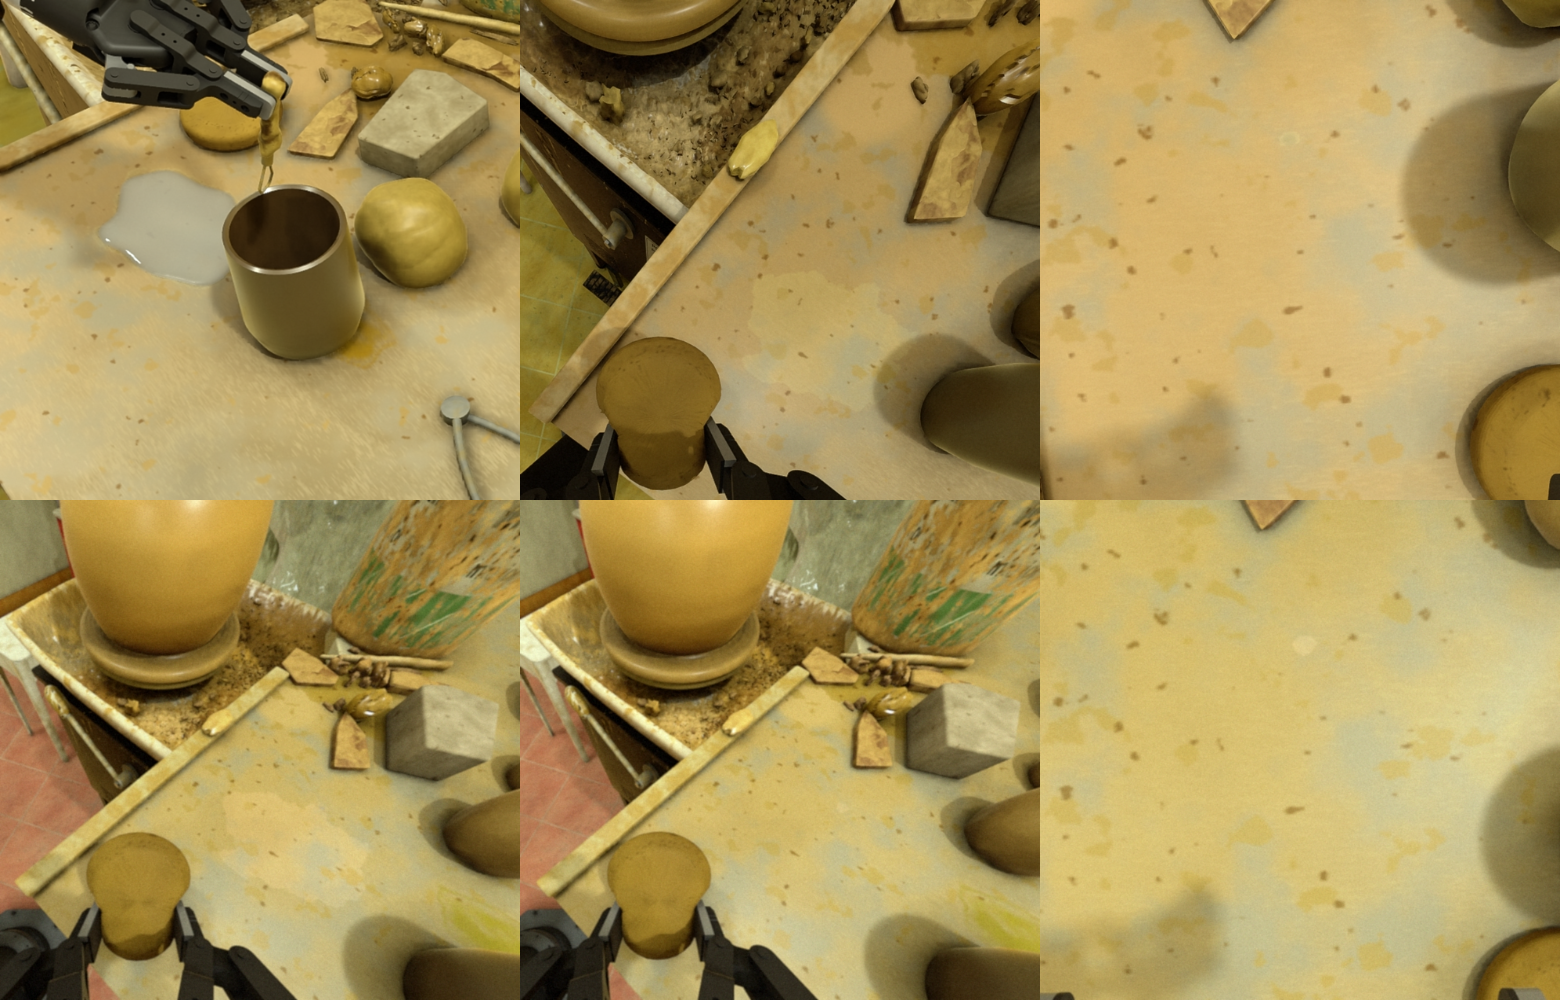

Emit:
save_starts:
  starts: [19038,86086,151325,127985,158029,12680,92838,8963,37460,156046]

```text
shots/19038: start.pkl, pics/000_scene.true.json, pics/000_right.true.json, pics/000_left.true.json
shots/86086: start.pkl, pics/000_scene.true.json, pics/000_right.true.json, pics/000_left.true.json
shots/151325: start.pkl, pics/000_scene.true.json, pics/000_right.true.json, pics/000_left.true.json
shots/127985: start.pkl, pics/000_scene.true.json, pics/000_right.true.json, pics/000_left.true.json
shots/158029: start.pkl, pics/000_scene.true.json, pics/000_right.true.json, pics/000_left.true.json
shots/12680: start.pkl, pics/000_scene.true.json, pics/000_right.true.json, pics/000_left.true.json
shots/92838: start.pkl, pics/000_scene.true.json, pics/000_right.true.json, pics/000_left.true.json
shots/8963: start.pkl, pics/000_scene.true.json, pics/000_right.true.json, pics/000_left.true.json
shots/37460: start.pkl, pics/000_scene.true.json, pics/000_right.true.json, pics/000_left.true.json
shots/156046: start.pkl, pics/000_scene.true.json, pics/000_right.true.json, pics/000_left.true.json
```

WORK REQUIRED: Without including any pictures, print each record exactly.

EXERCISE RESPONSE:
Emit:
save_starts:
  starts: [19038,86086,151325,127985,158029,12680,92838,8963,37460,156046]

```text
shots/19038: start.pkl, pics/000_scene.true.json, pics/000_right.true.json, pics/000_left.true.json
shots/86086: start.pkl, pics/000_scene.true.json, pics/000_right.true.json, pics/000_left.true.json
shots/151325: start.pkl, pics/000_scene.true.json, pics/000_right.true.json, pics/000_left.true.json
shots/127985: start.pkl, pics/000_scene.true.json, pics/000_right.true.json, pics/000_left.true.json
shots/158029: start.pkl, pics/000_scene.true.json, pics/000_right.true.json, pics/000_left.true.json
shots/12680: start.pkl, pics/000_scene.true.json, pics/000_right.true.json, pics/000_left.true.json
shots/92838: start.pkl, pics/000_scene.true.json, pics/000_right.true.json, pics/000_left.true.json
shots/8963: start.pkl, pics/000_scene.true.json, pics/000_right.true.json, pics/000_left.true.json
shots/37460: start.pkl, pics/000_scene.true.json, pics/000_right.true.json, pics/000_left.true.json
shots/156046: start.pkl, pics/000_scene.true.json, pics/000_right.true.json, pics/000_left.true.json
```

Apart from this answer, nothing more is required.